Todos los años, para celebrar la primavera y el milagro de la cosecha, los niños de la escuela de la Hermandad de Labradores y Ganaderos se postraban ante la imagen de San Isidro con las alforjas cargadas de frutos del campo. Era una forma de agradecerle al santo su generosidad y devolverle sus favores para que no se olvidara de mandarles la lluvia cuando hiciera falta y para que mantuviera fértiles sus huertos.
A primera hora de la mañana, los niños se citaban en el colegio de la Molineta para que la maestra, doña Isabel Cerdán, les diera las últimas consignas antes de ir a la iglesia y les repasara, uno a uno, las vestimentas. Lucían los trajes típicos de la huerta almeriense: las niñas con sus faldas de vuelo, sus chalecos oscuros y sus pañuelos atados en la cabeza, y los niños con sus camisas blancas, sus pantalones negros recortados y sus esparteñas enredadas en el blanco inmaculado de los calcetines.
La escuela de doña Isabel era una sala enorme encima del cerro de la Molineta, un aula mixta que ocupaba una vivienda encalada en cuya fachada destacaba una hornacina de madera con la figura del patrón del colegio. Debajo, aparecía un cartel con el nombre: ‘Escuela Patronal de San Isidro Labrador’.
En la puerta, frente a la imagen de San Isidro, los niños se persignaban antes de emprender el camino hacia el templo. Era un espectáculo ver aquellos ángeles tan bien alineados y tan bien vestidos, recorriendo las calles agarrados de la mano, sin que la maestra tuviera que llamarles nunca la atención. Aquella mujer no solo les enseñaba las primeras letras y el misterio de los números, sino que los educaba como una segunda madre.
Desde la Molineta bajaban en fila hasta la parroquia del barrio de Regiones, donde les esperaban las autoridades: el párroco del barrio, el Gobernador civil y todos los pesos pesados de la hermandad que eran los encargados de organizar la ofrenda.
Como era un día doblemente festivo, ya que coincidía con la celebración de San Indalecio, el patrón de la ciudad, las autoridades tenían que repartirse el trabajo: unos acudían a la misa de la Catedral que casi siempre estaba presidida por el señor Obispo, y otros a Regiones, donde el secretario de la hermandad, Juan del Águila, se encargaba de que no faltara ningún detalle.

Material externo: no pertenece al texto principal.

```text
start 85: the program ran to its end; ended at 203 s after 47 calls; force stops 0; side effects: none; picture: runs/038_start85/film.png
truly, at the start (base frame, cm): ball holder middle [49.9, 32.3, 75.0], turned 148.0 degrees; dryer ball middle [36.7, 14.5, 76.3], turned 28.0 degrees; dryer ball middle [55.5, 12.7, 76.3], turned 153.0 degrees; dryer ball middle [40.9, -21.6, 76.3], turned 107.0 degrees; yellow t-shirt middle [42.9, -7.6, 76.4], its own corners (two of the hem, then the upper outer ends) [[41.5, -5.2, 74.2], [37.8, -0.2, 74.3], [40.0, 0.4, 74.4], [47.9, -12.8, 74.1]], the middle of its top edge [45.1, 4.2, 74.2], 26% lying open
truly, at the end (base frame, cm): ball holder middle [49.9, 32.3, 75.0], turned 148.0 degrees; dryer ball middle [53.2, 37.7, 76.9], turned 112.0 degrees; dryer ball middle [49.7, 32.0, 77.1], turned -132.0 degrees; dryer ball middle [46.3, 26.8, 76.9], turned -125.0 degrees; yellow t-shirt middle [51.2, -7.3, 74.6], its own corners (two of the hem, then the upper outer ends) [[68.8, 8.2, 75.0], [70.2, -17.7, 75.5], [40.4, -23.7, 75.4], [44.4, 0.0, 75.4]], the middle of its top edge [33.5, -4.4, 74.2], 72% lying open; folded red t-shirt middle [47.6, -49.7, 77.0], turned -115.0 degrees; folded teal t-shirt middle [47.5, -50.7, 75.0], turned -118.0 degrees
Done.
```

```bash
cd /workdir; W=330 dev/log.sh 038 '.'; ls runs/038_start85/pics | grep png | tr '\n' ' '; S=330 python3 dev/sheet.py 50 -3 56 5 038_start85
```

A comienzos de los años sesenta, la figura de Juan del Águila era ya tan conocida como la del propio santo al que veneraban los agricultores. Además del cargo que desempeñaba en la hermandad era secretario general del consejo rector de la Unión Territorial de Cooperativas del Campo y del consejo rector de la Caja Rural Provincial, que se había constituido en 1963, aunque todavía no había abierto ninguna oficina.
Juan del Águila se colocaba en el reclinatorio custodiado por dos niños y en el instante de mayor solemnidad leía en voz alta las palabras que cada año le dirigía a San Isidro, dándole gracias por sus desvelos y ofreciéndole los productos que les había concedido la tierra. Las niñas llevaban cestas cargadas de frutas y verduras, convencidas de que aquel santo barbudo con aspecto de peregrino que las miraba fijamente a los ojos desde al altar, trabajaba la tierra desde el cielo, convocaba las nubes y atendía a sus plegarias.
Cuando terminaba la misa, los niños del colegio eran obsequiados con dulces y regalos y por la tarde participaban en la procesión que recorría las calles de Regiones convocando a cientos de fieles. Filas de mujeres con velas custodiaban a San Isidro, cumpliendo así con sus promesas. En la calle Baja de la Iglesia colocaban los cacharricos con el Tío Vivo, los coches de choque y los puestos de churros y de algodón dulce, mientras que la Hermandad de Labradores y Ganaderos levantaba un escenario para que la orquesta de moda prolongara la fiesta hasta bien entrada la madrugada.